= Table of congruences =

In number theory, a congruence is an equivalence relation on the integers. The following sections list important or interesting prime-related congruences.

==Table of congruences characterizing special primes==

| Congruence | Explanation | Known examples |
|---|---|---|
| $2^{p-1} \equiv 1 \pmod{p}$ | special case of Fermat's little theorem, satisfied by all odd prime numbers |  |
| $2^{p-1} \equiv 1 \pmod{p^2}$ | solutions are called Wieferich primes | 1093, 3511 (OEIS: A001220) |
| $F_{n - \left(\frac{{n}}{{5}}\right)} \equiv 0 \pmod{n}$ | satisfied by all prime numbers |  |
| $F_{p - \left(\frac{{p}}{{5}}\right)} \equiv 0 \pmod{p^2}$ | solutions are called Wall–Sun–Sun primes | no examples known |
| ${2n-1 \choose n-1} \equiv 1 \pmod{n^3}$ | by Wolstenholme's theorem satisfied by all prime numbers greater than 3 |  |
| ${2p-1 \choose p-1} \equiv 1 \pmod{p^4},$ | solutions are called Wolstenholme primes | 16843, 2124679 (OEIS: A088164) |
| $(n-1)!\ \equiv\ -1 \pmod n$ | by Wilson's theorem a natural number n is prime if and only if it satisfies this congruence |  |
| $(p-1)!\ \equiv\ -1 \pmod{p^2}$ | solutions are called Wilson primes | 5, 13, 563 (OEIS: A007540) |
| $4[(p-1)!+1]\ \equiv\ -p \pmod{p(p+2)}$ | solutions are the twin primes |  |

==Other prime-related congruences==

There are other prime-related congruences that provide necessary and sufficient conditions on the primality of certain subsequences of the natural numbers.
Many of these alternate statements characterizing primality are related to Wilson's theorem, or are restatements of this classical result given in terms of other
special variants of generalized factorial functions. For instance, new variants of Wilson's theorem stated in terms of the
hyperfactorials, subfactorials, and superfactorials are given in.

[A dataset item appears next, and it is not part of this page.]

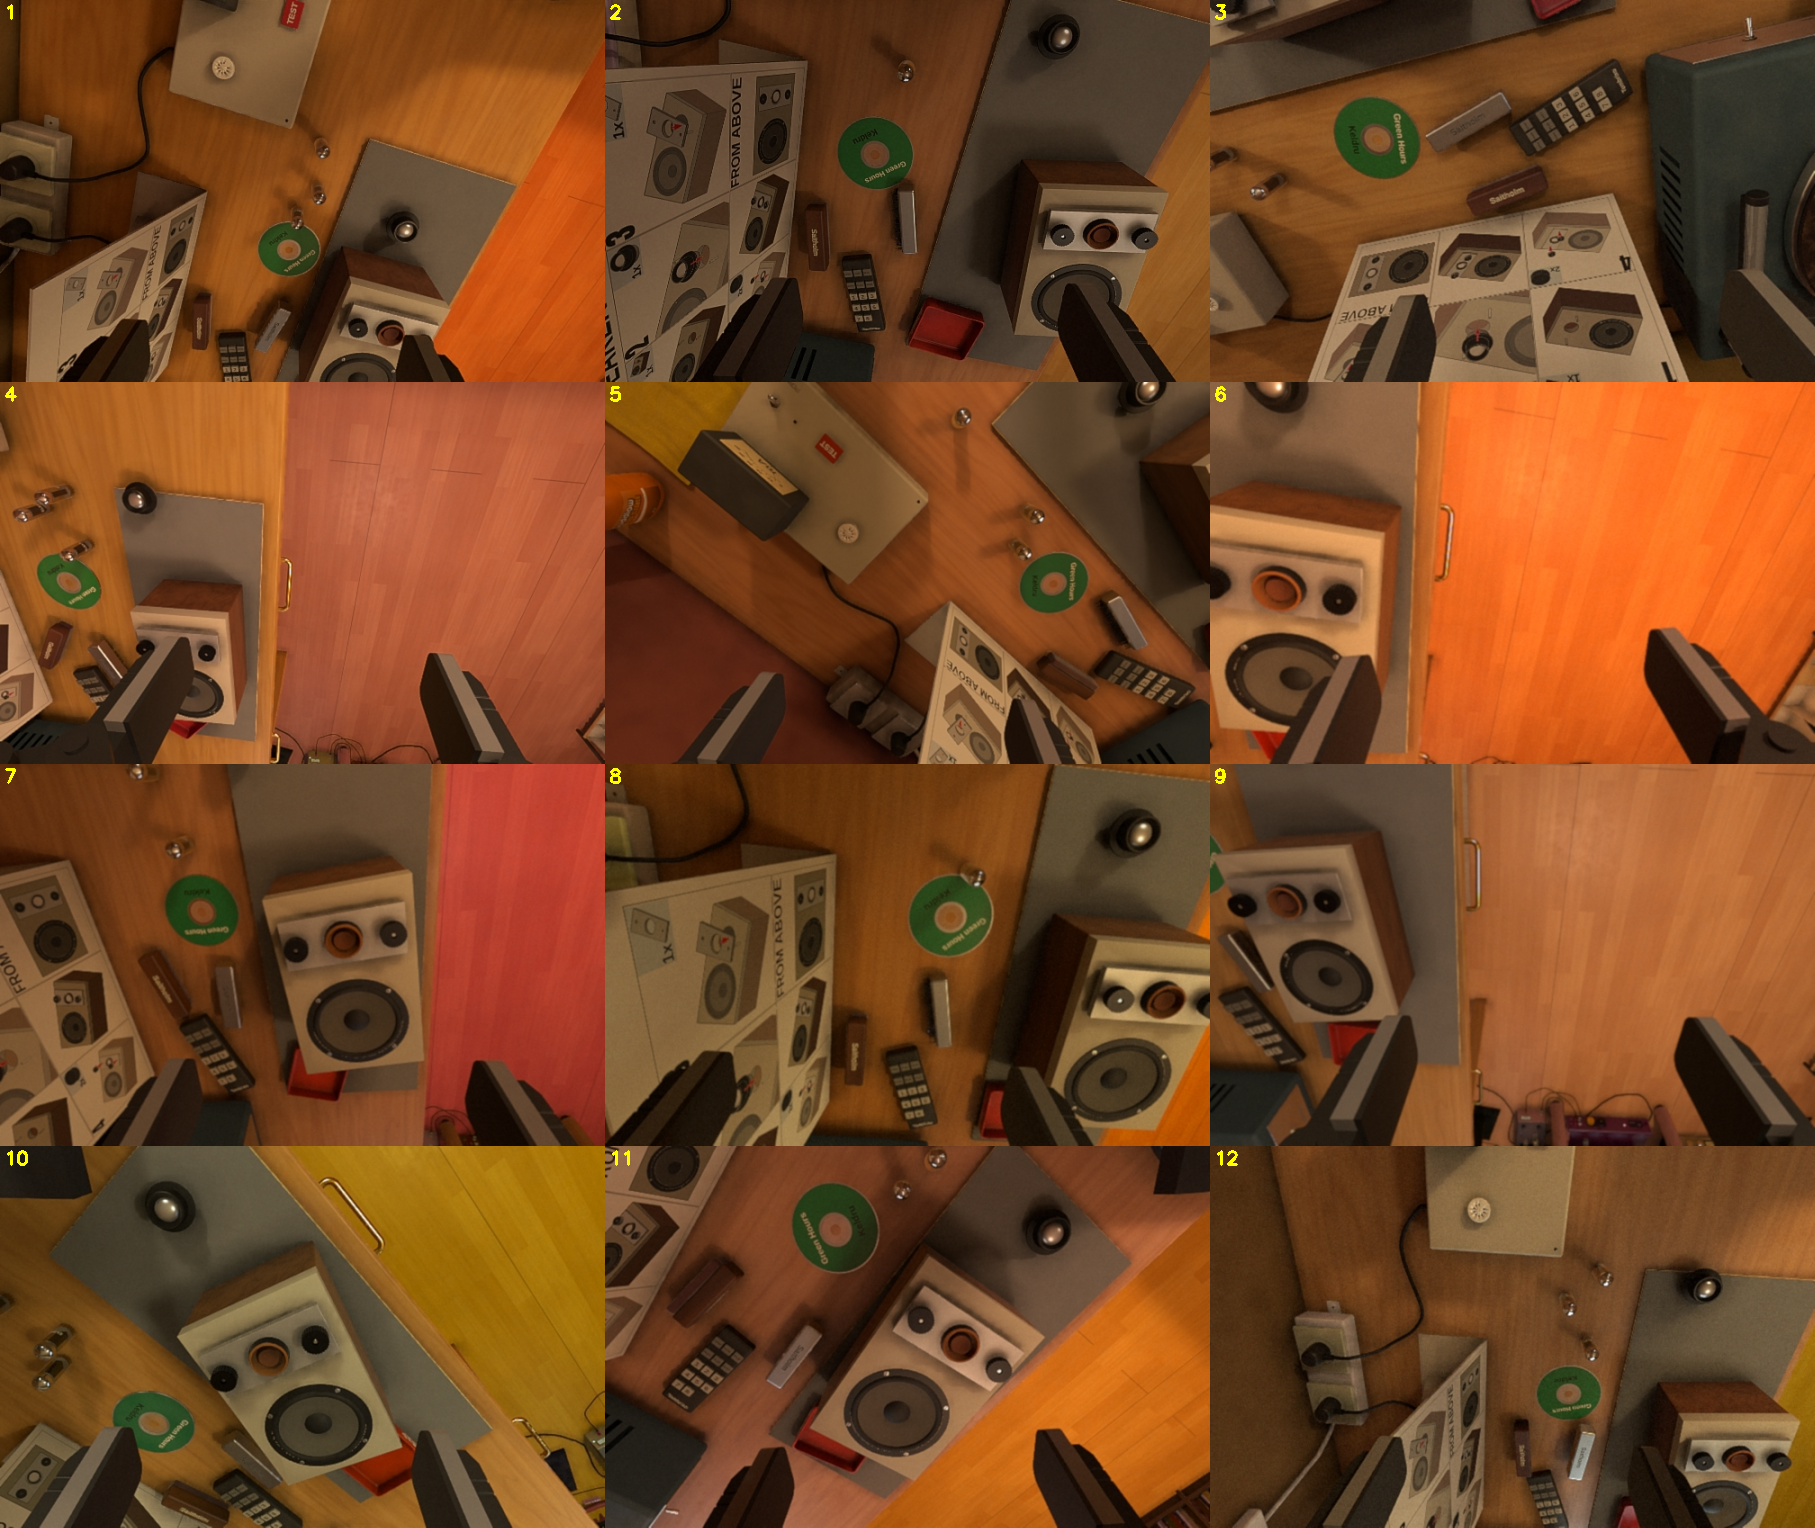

===Variants of Wilson's theorem===

For integers $k \geq 1$, we have the following form of Wilson's theorem:
$(k-1)! (p-k)! \equiv (-1)^k \pmod{p} \iff p \text{ prime. }$
If $p$ is odd, we have that
$\left(\frac{p-1}{2}\right)!^2 \equiv (-1)^{(p+1)/2} \pmod{p} \iff p \text{ an odd prime. }$

===Clement's theorem concerning the twin primes===

Clement's congruence-based theorem characterizes the twin primes pairs of the form $(p, p+2)$ through the following conditions:
$4[(p-1)!+1] \equiv -p \pmod{p(p+2)} \iff p,p+2 \text{ are both prime. }$
P. A. Clement's original 1949 paper provides a
proof of this interesting elementary number theoretic criteria for twin primality based on Wilson's theorem.
Another characterization given in Lin and Zhipeng's article provides that
$2 \left(\frac{p-1}{2}\right)!^2 + (-1)^{\frac{p-1}{2}} (5p+2) \equiv 0 \iff p,p+2 \text{ are both prime. }$

===Characterizations of prime tuples and clusters===

The prime pairs of the form $(p, p+2k)$ for some $k \geq 1$ include the special cases of the cousin primes (when $k=2$) and the sexy primes (when $k=3$). We have elementary congruence-based characterizations of the primality of such pairs, proved for instance in the article. Examples of congruences characterizing these prime pairs include
$2k (2k)![(p-1)!+1] \equiv [1-(2k)!]p \pmod{p(p+2k)} \iff p,p+2k \text{ are both prime, }$
and the alternate characterization when $p$ is odd such that $p \not{\mid} (2k-1)!!^2$ given by
$2k(2k-1)!!^2 \left(\frac{p-1}{2}\right)!^2 + (-1)^{\frac{p-1}{2}}\left[(2k-1)!!^2(p+2k)-(-4)^k \cdot p\right] \equiv 0 \iff p,p+2k \text{ are both prime. }$
Still other congruence-based characterizations of the primality of triples, and more general prime clusters (or prime tuples) exist and are typically proved starting from Wilson's theorem.).